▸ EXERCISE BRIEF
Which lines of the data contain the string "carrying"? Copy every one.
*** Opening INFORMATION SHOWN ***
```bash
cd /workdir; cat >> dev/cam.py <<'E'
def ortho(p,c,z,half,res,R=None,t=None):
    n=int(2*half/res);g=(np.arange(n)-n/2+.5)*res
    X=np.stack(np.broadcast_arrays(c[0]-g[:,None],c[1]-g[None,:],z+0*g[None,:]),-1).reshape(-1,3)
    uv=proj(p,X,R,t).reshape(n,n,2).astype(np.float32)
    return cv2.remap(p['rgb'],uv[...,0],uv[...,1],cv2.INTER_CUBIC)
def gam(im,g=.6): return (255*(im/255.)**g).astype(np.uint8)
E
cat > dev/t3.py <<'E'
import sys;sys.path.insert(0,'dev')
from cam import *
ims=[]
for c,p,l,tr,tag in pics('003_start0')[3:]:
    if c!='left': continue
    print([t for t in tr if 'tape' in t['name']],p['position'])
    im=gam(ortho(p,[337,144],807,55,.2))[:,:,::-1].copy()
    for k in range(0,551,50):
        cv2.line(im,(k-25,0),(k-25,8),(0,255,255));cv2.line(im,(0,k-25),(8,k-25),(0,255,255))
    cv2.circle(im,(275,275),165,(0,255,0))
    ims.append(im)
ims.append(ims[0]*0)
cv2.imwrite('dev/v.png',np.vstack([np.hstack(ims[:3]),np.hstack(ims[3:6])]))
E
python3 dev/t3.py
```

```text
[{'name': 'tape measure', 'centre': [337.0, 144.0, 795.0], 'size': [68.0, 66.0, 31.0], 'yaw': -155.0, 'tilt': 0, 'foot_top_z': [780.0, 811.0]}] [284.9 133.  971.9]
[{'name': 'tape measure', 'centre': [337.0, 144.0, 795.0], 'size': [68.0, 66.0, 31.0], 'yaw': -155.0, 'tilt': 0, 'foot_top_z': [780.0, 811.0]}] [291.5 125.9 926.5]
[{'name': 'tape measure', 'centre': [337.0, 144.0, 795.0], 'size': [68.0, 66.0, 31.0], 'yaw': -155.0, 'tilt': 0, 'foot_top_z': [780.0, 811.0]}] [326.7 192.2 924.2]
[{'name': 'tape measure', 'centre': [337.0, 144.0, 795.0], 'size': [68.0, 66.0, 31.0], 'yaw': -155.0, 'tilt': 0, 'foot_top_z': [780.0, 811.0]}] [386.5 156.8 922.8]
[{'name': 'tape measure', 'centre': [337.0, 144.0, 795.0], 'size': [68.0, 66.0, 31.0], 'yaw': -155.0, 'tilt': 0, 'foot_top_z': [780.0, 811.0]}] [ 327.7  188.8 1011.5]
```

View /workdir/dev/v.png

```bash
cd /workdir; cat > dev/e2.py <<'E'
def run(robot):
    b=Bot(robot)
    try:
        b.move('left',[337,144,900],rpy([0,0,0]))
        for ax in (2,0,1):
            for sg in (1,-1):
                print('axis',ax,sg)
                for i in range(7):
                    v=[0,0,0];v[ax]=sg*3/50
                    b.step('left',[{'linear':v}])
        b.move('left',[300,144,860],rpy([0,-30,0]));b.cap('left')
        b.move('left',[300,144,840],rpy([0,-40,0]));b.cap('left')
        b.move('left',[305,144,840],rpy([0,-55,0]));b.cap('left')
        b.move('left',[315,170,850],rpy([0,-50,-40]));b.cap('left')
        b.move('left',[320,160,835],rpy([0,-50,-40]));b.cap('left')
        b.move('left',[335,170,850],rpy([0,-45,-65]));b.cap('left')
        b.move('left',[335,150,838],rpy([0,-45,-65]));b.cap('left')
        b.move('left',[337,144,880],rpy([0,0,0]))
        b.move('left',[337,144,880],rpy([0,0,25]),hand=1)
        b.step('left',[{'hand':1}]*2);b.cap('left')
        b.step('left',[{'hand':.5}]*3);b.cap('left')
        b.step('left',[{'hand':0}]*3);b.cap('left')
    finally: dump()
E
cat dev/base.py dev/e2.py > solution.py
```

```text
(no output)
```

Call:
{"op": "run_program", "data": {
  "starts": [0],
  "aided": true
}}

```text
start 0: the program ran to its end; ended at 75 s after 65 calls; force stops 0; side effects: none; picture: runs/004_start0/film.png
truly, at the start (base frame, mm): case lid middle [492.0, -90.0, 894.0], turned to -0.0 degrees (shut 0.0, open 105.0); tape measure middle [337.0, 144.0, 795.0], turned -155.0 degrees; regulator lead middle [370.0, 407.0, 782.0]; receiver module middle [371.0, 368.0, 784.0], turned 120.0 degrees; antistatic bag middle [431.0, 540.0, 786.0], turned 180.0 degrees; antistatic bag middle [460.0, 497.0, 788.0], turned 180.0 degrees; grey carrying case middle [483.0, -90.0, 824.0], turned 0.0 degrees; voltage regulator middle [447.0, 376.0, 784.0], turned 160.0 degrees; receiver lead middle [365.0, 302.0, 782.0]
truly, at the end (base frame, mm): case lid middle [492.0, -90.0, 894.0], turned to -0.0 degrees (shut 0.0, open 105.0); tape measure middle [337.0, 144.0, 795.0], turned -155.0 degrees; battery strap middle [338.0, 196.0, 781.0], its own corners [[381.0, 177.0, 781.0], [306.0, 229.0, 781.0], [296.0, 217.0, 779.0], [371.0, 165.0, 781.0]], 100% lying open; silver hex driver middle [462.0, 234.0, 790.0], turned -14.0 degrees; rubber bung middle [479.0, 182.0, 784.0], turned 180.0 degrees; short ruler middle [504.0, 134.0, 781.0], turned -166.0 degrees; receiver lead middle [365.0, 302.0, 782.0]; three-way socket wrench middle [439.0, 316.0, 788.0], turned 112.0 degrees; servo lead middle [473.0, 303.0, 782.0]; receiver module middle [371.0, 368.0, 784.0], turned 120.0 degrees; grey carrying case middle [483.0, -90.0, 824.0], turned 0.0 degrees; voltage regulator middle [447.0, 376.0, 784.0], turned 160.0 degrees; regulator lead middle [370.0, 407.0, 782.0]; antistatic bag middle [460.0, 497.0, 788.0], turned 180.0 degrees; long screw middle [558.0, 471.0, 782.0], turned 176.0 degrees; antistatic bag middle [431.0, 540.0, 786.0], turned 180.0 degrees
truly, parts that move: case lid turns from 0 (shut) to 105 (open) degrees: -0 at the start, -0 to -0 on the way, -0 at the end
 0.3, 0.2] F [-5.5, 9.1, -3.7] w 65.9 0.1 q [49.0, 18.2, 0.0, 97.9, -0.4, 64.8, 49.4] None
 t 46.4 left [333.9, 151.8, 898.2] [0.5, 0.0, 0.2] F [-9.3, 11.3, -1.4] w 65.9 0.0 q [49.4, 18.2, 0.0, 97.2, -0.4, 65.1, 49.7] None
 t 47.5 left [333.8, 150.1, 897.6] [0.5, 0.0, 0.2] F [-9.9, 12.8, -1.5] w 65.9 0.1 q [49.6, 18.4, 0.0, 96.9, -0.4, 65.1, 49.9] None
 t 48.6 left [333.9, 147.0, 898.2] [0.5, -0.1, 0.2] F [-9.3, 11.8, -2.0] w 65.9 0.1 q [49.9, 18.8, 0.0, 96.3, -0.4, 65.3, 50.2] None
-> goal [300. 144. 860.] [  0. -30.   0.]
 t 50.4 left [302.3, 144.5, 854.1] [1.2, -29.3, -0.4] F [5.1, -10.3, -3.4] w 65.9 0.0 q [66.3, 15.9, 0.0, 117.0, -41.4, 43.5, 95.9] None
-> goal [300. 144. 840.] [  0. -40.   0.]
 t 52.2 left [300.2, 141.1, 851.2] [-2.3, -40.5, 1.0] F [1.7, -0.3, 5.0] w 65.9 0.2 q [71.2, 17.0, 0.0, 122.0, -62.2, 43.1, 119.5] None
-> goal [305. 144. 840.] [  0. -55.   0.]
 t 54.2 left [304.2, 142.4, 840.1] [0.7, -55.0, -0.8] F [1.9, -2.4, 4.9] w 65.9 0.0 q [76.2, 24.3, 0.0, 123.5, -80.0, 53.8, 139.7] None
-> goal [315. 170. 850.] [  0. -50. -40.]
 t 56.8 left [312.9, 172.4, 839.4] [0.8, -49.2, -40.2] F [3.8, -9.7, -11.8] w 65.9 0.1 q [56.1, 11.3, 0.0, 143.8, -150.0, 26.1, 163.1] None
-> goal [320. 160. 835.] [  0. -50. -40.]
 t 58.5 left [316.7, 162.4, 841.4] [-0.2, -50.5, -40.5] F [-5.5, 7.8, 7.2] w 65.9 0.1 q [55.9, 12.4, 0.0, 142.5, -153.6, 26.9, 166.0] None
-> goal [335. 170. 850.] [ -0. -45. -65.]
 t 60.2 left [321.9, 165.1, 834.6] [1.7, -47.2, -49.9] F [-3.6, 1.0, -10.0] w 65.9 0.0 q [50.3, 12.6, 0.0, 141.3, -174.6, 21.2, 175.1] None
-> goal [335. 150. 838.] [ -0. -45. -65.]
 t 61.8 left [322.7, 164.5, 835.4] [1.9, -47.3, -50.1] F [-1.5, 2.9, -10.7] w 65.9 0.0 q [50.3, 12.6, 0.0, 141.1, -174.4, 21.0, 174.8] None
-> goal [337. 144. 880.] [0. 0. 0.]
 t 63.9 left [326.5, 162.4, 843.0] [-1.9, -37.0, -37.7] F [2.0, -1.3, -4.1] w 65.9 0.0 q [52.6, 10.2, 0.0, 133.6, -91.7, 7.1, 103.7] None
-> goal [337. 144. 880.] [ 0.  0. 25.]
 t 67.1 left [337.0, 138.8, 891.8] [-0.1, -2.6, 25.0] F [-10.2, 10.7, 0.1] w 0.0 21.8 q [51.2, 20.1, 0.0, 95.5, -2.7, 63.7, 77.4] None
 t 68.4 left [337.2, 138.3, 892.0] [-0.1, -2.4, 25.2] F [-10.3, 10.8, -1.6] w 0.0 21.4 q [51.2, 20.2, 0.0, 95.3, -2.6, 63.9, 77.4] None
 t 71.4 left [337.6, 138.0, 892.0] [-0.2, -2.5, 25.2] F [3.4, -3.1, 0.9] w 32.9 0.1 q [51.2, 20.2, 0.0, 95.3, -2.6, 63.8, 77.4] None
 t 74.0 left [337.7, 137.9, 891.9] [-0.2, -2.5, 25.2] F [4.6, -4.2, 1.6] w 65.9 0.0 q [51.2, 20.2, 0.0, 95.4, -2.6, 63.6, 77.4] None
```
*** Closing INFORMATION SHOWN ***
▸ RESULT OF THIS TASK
truly, at the start (base frame, mm): case lid middle [492.0, -90.0, 894.0], turned to -0.0 degrees (shut 0.0, open 105.0); tape measure middle [337.0, 144.0, 795.0], turned -155.0 degrees; regulator lead middle [370.0, 407.0, 782.0]; receiver module middle [371.0, 368.0, 784.0], turned 120.0 degrees; antistatic bag middle [431.0, 540.0, 786.0], turned 180.0 degrees; antistatic bag middle [460.0, 497.0, 788.0], turned 180.0 degrees; grey carrying case middle [483.0, -90.0, 824.0], turned 0.0 degrees; voltage regulator middle [447.0, 376.0, 784.0], turned 160.0 degrees; receiver lead middle [365.0, 302.0, 782.0]
truly, at the end (base frame, mm): case lid middle [492.0, -90.0, 894.0], turned to -0.0 degrees (shut 0.0, open 105.0); tape measure middle [337.0, 144.0, 795.0], turned -155.0 degrees; battery strap middle [338.0, 196.0, 781.0], its own corners [[381.0, 177.0, 781.0], [306.0, 229.0, 781.0], [296.0, 217.0, 779.0], [371.0, 165.0, 781.0]], 100% lying open; silver hex driver middle [462.0, 234.0, 790.0], turned -14.0 degrees; rubber bung middle [479.0, 182.0, 784.0], turned 180.0 degrees; short ruler middle [504.0, 134.0, 781.0], turned -166.0 degrees; receiver lead middle [365.0, 302.0, 782.0]; three-way socket wrench middle [439.0, 316.0, 788.0], turned 112.0 degrees; servo lead middle [473.0, 303.0, 782.0]; receiver module middle [371.0, 368.0, 784.0], turned 120.0 degrees; grey carrying case middle [483.0, -90.0, 824.0], turned 0.0 degrees; voltage regulator middle [447.0, 376.0, 784.0], turned 160.0 degrees; regulator lead middle [370.0, 407.0, 782.0]; antistatic bag middle [460.0, 497.0, 788.0], turned 180.0 degrees; long screw middle [558.0, 471.0, 782.0], turned 176.0 degrees; antistatic bag middle [431.0, 540.0, 786.0], turned 180.0 degrees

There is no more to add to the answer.